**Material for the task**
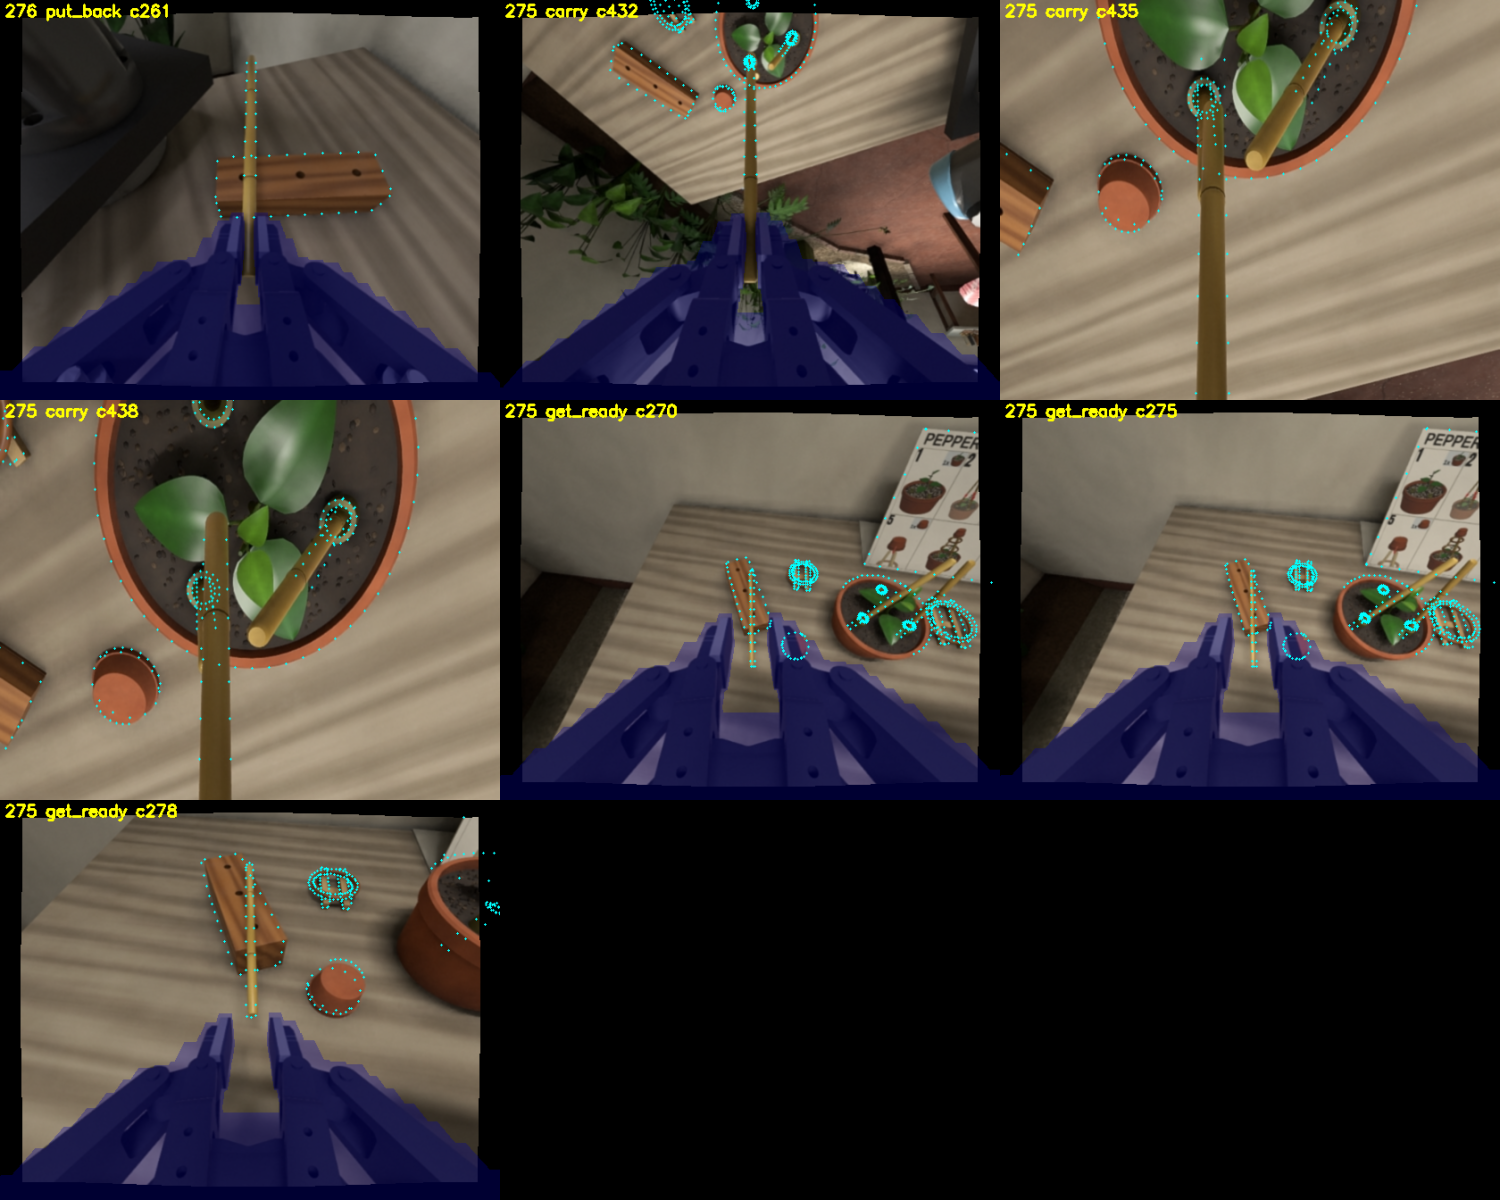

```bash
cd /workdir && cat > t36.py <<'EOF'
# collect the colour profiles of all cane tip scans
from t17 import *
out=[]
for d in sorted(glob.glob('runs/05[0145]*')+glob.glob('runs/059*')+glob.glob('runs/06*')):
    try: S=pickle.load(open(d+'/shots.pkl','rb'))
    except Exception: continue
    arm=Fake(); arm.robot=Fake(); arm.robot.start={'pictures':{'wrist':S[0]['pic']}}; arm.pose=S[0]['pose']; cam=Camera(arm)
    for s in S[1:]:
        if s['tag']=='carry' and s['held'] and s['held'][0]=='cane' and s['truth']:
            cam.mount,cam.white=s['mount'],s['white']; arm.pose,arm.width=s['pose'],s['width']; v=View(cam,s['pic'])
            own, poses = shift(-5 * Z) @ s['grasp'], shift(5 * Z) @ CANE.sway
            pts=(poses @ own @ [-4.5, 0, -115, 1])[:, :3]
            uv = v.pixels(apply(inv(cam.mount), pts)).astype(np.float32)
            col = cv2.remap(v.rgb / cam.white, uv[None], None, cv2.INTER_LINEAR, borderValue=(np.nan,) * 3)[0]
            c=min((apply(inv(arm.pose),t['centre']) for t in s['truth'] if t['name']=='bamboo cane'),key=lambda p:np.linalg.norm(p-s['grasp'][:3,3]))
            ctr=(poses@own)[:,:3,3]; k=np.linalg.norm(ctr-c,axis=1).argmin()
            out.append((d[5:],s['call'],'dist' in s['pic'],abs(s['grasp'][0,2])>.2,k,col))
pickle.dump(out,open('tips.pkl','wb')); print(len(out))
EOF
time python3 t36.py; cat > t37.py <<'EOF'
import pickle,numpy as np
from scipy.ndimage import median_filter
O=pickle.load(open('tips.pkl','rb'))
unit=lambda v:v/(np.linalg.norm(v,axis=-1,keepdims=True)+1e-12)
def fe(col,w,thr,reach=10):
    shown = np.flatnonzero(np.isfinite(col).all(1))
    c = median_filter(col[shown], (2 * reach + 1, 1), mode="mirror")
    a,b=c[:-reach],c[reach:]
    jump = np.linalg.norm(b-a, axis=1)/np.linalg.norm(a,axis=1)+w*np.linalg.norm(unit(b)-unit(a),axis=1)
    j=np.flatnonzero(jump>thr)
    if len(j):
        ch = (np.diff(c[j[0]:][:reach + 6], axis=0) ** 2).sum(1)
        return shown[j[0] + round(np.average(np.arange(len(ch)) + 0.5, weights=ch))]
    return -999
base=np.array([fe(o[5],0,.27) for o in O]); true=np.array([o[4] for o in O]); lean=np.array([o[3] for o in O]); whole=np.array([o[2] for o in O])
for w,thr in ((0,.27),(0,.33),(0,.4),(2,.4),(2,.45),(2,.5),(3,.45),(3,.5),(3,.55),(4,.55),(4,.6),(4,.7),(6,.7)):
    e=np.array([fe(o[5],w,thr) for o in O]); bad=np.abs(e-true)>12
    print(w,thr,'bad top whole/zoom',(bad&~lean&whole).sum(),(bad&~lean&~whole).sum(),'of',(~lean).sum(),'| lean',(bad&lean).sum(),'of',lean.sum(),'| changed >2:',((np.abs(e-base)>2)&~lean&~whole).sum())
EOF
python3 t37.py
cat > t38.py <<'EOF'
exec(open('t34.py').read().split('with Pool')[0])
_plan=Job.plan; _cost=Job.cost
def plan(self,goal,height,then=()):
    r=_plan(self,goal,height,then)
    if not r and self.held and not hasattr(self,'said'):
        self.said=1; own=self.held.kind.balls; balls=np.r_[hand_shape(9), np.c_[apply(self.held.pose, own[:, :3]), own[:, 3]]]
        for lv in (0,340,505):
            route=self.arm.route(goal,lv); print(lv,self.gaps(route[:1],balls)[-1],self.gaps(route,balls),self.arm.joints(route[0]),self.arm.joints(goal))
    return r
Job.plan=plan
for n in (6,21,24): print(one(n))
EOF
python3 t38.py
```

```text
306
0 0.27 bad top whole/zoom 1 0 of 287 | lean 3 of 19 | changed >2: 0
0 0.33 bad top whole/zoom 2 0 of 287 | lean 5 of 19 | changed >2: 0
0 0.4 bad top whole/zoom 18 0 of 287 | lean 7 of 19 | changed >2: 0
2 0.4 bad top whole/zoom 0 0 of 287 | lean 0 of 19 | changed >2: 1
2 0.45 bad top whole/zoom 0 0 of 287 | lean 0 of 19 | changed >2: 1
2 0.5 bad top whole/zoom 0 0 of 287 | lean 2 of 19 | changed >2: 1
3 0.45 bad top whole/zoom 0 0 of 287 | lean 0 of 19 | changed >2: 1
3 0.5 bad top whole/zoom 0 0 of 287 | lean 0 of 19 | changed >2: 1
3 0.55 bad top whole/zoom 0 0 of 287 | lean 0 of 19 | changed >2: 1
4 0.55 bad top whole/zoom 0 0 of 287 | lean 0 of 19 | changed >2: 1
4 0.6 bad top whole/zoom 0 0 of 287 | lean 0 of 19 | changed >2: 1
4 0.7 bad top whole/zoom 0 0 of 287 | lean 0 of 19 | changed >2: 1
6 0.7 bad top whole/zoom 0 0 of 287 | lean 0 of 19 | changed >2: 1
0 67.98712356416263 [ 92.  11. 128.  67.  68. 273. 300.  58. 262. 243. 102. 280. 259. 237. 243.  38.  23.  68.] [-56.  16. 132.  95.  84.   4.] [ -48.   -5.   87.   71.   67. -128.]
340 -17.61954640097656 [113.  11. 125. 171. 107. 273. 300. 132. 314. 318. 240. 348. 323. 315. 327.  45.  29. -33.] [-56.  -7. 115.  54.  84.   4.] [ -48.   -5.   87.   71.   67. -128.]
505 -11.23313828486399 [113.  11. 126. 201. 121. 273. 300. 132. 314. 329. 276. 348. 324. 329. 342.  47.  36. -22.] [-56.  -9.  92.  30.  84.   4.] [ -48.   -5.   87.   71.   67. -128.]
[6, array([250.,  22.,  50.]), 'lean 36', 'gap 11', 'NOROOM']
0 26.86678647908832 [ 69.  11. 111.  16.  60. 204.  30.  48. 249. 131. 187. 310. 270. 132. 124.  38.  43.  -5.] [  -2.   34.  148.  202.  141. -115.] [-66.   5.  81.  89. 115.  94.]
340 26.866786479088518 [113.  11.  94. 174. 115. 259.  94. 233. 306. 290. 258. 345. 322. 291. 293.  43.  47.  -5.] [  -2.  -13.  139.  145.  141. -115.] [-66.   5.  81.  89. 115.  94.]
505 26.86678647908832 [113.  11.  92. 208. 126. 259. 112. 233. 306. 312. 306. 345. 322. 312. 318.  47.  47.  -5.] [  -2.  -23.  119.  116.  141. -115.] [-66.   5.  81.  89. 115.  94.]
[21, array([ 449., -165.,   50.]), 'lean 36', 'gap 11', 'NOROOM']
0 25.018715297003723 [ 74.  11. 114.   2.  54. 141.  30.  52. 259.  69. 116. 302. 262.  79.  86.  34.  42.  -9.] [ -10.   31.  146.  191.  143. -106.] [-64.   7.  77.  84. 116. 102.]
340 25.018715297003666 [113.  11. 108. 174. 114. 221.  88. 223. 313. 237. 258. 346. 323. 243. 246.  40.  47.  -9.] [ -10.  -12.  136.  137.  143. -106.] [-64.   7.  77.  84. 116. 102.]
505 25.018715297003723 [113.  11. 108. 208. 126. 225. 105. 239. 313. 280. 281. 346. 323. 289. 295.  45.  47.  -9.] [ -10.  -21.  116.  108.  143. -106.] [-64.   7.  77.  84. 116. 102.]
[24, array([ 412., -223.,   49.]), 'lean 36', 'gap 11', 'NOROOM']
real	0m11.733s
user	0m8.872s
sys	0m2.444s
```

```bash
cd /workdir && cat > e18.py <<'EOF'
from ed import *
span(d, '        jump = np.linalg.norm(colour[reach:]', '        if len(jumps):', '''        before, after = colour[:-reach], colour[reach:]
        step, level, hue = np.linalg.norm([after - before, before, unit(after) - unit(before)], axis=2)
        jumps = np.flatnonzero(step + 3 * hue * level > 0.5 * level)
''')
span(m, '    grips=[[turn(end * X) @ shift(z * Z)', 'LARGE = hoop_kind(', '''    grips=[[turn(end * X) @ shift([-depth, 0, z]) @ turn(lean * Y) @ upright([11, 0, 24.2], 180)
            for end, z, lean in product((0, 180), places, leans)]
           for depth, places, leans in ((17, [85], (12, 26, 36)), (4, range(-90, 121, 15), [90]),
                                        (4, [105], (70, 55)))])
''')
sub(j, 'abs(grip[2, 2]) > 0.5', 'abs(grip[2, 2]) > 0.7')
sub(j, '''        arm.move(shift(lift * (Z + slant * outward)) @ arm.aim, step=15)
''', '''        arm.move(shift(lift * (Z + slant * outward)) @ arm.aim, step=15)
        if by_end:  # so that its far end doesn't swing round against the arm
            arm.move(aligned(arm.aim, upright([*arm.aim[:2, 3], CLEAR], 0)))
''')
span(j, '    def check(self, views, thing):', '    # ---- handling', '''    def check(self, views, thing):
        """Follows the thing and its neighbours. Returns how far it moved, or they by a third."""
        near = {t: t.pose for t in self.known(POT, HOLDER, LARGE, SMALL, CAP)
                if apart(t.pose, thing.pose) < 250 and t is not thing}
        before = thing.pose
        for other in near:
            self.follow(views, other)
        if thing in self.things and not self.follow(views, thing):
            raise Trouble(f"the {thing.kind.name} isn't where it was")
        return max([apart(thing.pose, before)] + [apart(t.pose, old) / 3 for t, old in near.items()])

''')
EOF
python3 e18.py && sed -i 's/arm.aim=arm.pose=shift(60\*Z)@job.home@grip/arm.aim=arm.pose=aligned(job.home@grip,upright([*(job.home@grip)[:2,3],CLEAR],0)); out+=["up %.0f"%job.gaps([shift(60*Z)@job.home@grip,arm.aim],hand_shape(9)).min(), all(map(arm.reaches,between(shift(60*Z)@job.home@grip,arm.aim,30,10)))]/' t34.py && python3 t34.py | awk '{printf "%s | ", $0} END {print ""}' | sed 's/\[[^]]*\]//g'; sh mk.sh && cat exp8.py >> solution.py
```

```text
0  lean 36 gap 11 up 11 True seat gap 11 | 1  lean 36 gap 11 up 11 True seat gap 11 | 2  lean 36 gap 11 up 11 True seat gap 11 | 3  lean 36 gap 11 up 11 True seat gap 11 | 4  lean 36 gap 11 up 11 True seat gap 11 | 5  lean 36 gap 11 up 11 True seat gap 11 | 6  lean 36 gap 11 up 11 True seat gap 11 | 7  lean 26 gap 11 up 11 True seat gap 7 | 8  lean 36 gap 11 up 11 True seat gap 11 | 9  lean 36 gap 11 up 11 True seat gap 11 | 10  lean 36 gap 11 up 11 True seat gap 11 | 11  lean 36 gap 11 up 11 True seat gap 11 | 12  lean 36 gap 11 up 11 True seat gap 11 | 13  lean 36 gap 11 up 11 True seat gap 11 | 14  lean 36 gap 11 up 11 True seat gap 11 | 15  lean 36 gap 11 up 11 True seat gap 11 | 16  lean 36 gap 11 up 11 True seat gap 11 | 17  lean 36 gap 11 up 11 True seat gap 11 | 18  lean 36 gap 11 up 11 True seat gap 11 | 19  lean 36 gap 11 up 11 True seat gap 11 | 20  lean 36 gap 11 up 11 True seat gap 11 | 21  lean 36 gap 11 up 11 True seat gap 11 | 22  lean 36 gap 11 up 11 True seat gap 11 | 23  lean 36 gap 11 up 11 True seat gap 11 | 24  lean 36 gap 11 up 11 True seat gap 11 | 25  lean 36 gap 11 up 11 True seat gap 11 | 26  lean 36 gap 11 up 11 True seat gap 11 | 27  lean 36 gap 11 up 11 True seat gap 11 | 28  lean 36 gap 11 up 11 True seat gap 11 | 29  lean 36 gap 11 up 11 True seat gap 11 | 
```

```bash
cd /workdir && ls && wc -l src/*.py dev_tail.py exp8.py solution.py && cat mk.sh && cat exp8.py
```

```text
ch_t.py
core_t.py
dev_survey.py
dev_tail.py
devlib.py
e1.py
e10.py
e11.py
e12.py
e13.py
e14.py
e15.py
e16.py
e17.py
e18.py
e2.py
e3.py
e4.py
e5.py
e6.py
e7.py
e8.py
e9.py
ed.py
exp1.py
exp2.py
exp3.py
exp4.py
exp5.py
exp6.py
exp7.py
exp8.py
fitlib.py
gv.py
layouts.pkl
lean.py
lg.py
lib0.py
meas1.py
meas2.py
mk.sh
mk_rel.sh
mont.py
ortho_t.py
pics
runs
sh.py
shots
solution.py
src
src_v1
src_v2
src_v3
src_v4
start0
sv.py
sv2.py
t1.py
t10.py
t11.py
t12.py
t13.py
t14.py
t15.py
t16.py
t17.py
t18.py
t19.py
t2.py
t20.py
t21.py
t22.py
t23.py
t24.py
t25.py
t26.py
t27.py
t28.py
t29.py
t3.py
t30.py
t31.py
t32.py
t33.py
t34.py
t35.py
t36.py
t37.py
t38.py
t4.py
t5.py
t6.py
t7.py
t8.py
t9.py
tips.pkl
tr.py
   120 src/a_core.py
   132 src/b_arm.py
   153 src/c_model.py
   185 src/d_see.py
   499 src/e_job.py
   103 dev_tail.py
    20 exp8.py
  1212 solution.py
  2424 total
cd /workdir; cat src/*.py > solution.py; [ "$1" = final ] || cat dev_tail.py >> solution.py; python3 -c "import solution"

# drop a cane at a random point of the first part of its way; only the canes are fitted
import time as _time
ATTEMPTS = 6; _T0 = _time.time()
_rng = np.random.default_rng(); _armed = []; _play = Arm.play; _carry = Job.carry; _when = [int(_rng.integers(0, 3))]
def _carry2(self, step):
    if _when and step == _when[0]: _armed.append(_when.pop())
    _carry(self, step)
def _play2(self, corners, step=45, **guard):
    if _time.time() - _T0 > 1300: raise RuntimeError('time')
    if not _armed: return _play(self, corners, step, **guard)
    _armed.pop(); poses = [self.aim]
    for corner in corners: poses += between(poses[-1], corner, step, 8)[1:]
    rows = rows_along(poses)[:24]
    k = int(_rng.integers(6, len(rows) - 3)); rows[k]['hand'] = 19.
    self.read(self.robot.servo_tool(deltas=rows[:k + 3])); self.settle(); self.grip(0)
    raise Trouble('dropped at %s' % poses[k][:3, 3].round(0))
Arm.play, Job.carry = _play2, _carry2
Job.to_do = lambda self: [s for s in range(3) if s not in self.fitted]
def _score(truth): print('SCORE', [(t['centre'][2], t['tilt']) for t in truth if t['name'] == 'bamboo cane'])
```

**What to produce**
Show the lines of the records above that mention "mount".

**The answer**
            cam.mount,cam.white=s['mount'],s['white']; arm.pose,arm.width=s['pose'],s['width']; v=View(cam,s['pic'])
            uv = v.pixels(apply(inv(cam.mount), pts)).astype(np.float32)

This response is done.